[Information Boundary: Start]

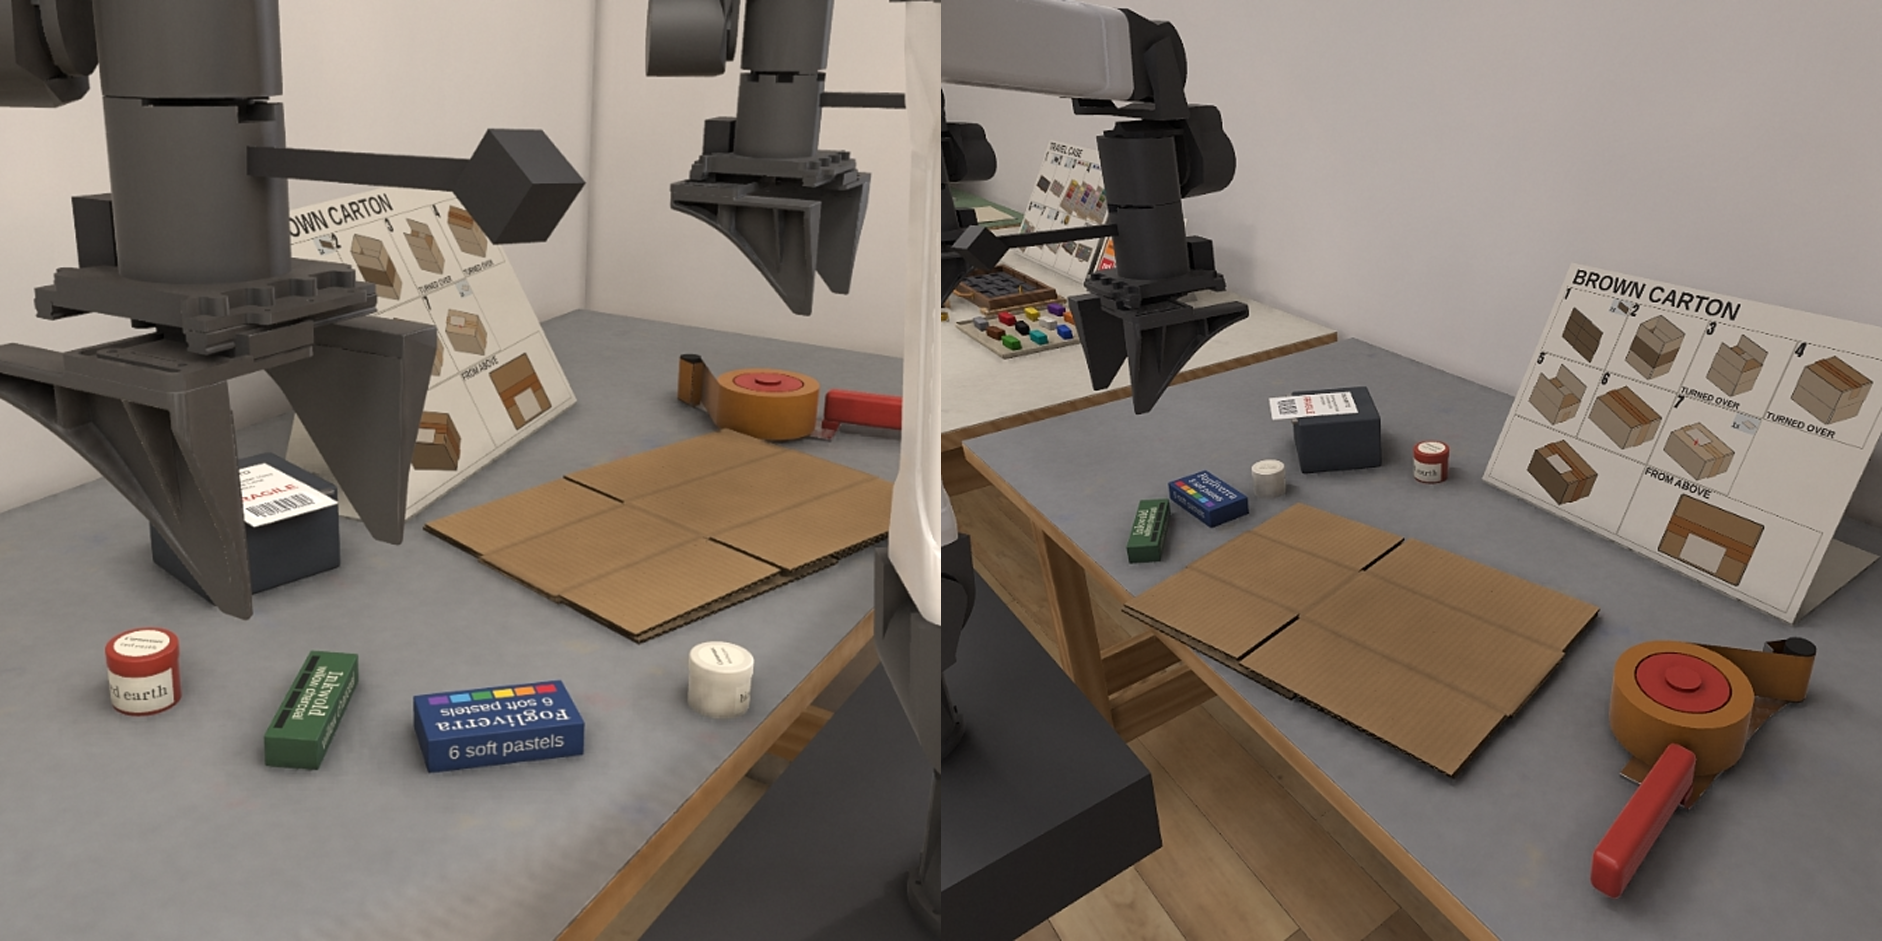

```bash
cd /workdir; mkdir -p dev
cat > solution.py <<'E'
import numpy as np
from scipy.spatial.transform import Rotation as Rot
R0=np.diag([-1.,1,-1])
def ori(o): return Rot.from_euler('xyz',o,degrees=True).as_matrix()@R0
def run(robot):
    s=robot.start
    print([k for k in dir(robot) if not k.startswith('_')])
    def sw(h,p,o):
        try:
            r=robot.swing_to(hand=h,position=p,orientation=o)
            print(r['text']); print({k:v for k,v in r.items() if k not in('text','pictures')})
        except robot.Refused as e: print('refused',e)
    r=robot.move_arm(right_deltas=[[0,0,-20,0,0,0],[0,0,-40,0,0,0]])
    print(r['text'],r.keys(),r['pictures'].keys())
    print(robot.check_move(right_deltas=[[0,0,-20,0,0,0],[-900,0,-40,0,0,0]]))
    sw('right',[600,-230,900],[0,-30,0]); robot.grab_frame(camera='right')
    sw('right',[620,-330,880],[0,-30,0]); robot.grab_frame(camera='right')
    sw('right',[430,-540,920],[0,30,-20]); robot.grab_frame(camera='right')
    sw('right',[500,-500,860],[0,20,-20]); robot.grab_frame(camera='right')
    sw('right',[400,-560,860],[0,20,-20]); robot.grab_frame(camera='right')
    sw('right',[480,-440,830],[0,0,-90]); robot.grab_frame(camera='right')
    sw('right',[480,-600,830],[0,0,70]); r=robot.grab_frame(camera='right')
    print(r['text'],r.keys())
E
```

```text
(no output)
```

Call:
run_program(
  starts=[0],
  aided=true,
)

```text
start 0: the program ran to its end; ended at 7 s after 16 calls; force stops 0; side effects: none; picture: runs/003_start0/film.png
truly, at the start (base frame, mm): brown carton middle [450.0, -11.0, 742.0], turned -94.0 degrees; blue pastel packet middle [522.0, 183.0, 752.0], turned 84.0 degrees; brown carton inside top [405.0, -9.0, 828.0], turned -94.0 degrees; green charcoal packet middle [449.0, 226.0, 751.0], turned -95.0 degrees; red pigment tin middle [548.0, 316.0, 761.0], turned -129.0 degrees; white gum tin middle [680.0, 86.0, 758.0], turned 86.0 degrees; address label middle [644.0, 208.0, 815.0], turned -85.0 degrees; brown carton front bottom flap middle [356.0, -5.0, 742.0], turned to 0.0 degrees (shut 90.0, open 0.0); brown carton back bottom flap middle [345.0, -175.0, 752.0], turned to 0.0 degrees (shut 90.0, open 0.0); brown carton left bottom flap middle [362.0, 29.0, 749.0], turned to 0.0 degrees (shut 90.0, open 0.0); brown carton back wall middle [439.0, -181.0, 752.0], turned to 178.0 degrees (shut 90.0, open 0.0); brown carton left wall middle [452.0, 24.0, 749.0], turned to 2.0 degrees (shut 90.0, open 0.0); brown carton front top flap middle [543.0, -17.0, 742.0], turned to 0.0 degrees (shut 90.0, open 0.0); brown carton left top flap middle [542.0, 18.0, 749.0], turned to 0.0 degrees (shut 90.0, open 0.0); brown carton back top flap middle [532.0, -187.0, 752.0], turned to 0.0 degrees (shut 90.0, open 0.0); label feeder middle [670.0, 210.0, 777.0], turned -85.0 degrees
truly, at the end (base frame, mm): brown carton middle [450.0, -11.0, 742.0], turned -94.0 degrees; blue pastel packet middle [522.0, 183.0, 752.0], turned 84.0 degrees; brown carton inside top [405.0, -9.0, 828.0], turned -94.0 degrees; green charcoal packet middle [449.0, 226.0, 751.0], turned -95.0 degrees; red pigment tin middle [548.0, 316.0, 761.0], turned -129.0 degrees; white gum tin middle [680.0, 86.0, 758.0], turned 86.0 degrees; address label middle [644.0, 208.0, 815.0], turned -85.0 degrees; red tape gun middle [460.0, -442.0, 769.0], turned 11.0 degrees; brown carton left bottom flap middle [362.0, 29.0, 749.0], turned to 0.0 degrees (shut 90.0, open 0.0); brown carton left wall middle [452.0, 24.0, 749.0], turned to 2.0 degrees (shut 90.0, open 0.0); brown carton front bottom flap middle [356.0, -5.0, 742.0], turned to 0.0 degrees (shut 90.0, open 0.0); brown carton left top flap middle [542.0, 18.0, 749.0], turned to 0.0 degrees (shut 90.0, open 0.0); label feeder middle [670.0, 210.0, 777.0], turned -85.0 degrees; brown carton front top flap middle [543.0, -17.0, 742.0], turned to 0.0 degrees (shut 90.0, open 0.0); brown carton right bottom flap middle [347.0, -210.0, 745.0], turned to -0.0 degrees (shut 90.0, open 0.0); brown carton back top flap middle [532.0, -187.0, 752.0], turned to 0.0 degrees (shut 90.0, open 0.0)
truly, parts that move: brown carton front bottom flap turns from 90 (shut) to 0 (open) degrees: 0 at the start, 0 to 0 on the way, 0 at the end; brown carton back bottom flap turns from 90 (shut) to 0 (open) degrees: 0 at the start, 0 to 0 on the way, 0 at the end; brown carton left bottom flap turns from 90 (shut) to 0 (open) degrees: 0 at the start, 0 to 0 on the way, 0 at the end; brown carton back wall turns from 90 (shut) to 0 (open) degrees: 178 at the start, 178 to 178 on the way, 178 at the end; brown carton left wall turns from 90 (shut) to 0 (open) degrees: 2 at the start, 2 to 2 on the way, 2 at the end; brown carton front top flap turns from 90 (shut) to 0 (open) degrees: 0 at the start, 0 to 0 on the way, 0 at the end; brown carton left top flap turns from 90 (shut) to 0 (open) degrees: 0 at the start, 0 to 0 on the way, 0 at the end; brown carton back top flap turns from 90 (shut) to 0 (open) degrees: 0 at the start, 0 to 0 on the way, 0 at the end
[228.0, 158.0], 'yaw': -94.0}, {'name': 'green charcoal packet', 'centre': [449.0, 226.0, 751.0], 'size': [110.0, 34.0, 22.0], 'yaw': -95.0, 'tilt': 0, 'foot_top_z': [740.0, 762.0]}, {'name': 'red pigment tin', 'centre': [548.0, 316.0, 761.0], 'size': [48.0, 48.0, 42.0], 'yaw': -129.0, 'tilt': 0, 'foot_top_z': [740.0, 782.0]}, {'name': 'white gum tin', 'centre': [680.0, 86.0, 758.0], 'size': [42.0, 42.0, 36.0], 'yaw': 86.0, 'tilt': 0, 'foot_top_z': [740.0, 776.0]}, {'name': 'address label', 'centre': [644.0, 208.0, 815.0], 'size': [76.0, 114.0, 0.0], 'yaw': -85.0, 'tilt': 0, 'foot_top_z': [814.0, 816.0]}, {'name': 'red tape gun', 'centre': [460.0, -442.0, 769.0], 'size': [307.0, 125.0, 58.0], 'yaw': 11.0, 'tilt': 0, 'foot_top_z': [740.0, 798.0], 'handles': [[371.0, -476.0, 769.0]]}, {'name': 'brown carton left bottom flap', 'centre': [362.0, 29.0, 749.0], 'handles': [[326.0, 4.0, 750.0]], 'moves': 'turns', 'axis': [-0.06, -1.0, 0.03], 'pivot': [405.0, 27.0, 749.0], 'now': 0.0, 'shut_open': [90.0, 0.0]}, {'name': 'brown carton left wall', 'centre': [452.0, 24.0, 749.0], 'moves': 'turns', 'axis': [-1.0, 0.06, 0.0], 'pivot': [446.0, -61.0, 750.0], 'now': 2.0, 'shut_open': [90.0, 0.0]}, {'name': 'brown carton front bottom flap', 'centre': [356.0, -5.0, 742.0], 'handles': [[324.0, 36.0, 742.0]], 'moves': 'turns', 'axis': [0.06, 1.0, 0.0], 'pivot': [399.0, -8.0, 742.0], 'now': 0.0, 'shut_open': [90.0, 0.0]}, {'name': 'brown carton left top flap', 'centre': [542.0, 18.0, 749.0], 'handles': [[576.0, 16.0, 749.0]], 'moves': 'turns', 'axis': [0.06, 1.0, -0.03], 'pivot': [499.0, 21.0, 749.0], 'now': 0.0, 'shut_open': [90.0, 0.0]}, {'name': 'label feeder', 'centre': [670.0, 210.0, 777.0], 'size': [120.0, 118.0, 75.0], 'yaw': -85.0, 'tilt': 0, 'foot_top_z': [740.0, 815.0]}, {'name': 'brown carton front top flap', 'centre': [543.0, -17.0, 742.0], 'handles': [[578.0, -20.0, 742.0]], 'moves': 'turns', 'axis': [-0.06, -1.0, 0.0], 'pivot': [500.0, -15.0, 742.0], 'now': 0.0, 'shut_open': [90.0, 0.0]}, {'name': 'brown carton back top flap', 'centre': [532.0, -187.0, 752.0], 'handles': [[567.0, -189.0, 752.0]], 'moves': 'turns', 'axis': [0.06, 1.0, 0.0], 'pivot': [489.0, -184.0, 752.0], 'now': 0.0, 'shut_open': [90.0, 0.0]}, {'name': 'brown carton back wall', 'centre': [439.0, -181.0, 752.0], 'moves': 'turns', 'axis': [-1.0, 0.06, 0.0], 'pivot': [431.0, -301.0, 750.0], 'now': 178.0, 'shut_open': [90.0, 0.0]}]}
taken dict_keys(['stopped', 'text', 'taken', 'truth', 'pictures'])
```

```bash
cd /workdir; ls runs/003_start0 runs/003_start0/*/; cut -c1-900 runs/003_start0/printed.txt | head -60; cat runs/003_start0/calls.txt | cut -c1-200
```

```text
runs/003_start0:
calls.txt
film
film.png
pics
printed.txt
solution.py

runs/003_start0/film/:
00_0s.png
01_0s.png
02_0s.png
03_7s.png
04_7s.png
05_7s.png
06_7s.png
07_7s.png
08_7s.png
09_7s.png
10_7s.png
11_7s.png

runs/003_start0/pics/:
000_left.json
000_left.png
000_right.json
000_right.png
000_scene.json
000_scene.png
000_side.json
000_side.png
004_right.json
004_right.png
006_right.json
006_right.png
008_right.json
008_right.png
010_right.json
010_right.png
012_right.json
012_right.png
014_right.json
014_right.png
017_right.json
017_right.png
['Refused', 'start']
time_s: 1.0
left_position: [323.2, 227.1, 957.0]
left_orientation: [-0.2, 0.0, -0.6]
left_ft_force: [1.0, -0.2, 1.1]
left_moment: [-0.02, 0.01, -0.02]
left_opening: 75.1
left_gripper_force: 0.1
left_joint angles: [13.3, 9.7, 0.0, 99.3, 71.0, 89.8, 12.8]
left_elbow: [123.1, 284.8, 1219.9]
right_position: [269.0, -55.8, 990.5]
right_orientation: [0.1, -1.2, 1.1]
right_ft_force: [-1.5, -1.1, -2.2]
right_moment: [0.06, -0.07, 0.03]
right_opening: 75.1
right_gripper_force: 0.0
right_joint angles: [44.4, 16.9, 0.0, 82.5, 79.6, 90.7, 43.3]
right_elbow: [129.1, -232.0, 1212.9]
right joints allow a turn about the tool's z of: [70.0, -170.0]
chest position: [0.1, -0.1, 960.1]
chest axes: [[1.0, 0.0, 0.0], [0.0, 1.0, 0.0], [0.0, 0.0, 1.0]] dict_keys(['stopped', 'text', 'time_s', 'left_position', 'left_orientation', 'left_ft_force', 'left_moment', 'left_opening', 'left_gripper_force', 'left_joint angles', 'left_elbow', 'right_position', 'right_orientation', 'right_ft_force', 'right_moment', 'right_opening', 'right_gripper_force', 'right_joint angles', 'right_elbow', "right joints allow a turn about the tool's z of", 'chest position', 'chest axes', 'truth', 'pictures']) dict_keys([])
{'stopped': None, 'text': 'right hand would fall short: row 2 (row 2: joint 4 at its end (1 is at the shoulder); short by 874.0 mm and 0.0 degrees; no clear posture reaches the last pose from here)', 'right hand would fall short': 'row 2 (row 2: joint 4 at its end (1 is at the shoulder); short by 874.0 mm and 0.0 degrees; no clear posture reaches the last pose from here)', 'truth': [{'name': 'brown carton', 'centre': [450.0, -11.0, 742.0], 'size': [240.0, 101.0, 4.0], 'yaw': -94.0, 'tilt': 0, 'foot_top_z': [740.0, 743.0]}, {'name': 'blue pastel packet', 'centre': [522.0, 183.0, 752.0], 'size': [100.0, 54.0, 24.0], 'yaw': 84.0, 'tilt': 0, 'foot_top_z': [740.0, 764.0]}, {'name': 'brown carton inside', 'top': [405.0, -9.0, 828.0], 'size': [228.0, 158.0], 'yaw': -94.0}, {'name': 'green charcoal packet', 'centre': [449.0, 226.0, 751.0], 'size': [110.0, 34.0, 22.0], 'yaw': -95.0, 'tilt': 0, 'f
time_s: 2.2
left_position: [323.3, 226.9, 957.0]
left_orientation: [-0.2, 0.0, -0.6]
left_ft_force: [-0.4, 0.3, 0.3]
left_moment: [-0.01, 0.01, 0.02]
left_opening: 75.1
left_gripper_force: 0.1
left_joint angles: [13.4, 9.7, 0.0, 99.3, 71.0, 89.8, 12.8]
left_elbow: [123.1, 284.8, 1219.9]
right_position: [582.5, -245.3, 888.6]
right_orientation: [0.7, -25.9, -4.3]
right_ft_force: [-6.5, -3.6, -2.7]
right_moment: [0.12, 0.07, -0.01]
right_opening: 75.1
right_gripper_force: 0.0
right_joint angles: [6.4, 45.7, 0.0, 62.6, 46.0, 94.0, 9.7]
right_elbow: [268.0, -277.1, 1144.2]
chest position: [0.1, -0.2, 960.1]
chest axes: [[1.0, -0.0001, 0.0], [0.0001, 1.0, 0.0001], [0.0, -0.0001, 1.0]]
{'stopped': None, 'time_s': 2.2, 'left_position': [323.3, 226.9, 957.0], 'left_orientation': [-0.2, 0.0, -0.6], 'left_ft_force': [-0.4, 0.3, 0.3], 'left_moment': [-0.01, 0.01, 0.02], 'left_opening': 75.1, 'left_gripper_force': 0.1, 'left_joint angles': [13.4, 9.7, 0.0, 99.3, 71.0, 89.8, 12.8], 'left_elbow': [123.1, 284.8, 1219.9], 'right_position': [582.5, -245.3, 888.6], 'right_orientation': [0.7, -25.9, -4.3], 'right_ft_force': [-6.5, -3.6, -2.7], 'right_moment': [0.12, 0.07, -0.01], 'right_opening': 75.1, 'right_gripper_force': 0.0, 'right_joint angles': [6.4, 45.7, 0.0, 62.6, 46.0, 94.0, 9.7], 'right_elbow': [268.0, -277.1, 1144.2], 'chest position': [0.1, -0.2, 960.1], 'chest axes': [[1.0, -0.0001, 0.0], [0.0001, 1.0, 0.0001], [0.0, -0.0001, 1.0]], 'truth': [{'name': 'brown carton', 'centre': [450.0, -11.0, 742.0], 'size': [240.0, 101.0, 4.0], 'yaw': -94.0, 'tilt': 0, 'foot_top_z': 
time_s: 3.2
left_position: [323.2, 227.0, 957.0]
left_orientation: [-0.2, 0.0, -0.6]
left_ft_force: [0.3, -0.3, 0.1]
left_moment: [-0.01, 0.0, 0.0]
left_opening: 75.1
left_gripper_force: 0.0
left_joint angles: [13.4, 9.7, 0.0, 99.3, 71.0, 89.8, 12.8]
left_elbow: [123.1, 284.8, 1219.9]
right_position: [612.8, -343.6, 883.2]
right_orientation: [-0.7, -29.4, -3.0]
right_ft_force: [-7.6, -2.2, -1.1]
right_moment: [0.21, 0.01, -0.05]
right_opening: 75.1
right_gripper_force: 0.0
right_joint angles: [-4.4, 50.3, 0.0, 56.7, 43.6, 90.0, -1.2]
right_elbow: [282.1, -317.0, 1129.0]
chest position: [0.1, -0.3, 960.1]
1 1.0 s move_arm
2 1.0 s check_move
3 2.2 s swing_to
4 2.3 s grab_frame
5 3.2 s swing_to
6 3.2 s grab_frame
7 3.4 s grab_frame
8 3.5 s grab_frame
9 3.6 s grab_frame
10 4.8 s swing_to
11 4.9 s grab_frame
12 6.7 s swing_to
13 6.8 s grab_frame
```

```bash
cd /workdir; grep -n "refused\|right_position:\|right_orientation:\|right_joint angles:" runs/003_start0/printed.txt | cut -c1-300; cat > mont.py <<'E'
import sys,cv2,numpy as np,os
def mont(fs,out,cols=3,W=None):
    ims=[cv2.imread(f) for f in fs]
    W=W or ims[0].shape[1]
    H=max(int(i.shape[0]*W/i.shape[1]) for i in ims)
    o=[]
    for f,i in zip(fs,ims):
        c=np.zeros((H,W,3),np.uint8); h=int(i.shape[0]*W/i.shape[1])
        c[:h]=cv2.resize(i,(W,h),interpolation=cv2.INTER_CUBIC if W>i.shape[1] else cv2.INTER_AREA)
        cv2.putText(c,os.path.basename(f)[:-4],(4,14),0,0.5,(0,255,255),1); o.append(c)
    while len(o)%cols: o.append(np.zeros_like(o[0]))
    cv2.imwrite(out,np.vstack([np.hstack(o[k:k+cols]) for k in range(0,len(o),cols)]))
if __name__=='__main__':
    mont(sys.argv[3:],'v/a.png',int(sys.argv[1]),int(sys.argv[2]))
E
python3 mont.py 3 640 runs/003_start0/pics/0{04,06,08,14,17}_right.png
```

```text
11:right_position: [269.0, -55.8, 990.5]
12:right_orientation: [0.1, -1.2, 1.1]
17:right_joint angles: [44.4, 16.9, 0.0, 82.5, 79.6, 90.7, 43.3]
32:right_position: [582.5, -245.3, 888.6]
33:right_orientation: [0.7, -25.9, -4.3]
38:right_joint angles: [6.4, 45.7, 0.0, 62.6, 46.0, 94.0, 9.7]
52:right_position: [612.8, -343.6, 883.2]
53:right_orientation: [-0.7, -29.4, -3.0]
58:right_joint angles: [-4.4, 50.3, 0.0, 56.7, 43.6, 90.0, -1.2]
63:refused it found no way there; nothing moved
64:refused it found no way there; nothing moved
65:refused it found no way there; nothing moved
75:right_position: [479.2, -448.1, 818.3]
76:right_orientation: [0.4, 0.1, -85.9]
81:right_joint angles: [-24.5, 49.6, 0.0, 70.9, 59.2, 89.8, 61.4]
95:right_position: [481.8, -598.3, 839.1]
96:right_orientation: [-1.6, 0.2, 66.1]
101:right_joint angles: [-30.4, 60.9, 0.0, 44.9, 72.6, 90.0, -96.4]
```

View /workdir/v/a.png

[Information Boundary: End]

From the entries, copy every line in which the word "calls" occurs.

start 0: the program ran to its end; ended at 7 s after 16 calls; force stops 0; side effects: none; picture: runs/003_start0/film.png
cd /workdir; ls runs/003_start0 runs/003_start0/*/; cut -c1-900 runs/003_start0/printed.txt | head -60; cat runs/003_start0/calls.txt | cut -c1-200
calls.txt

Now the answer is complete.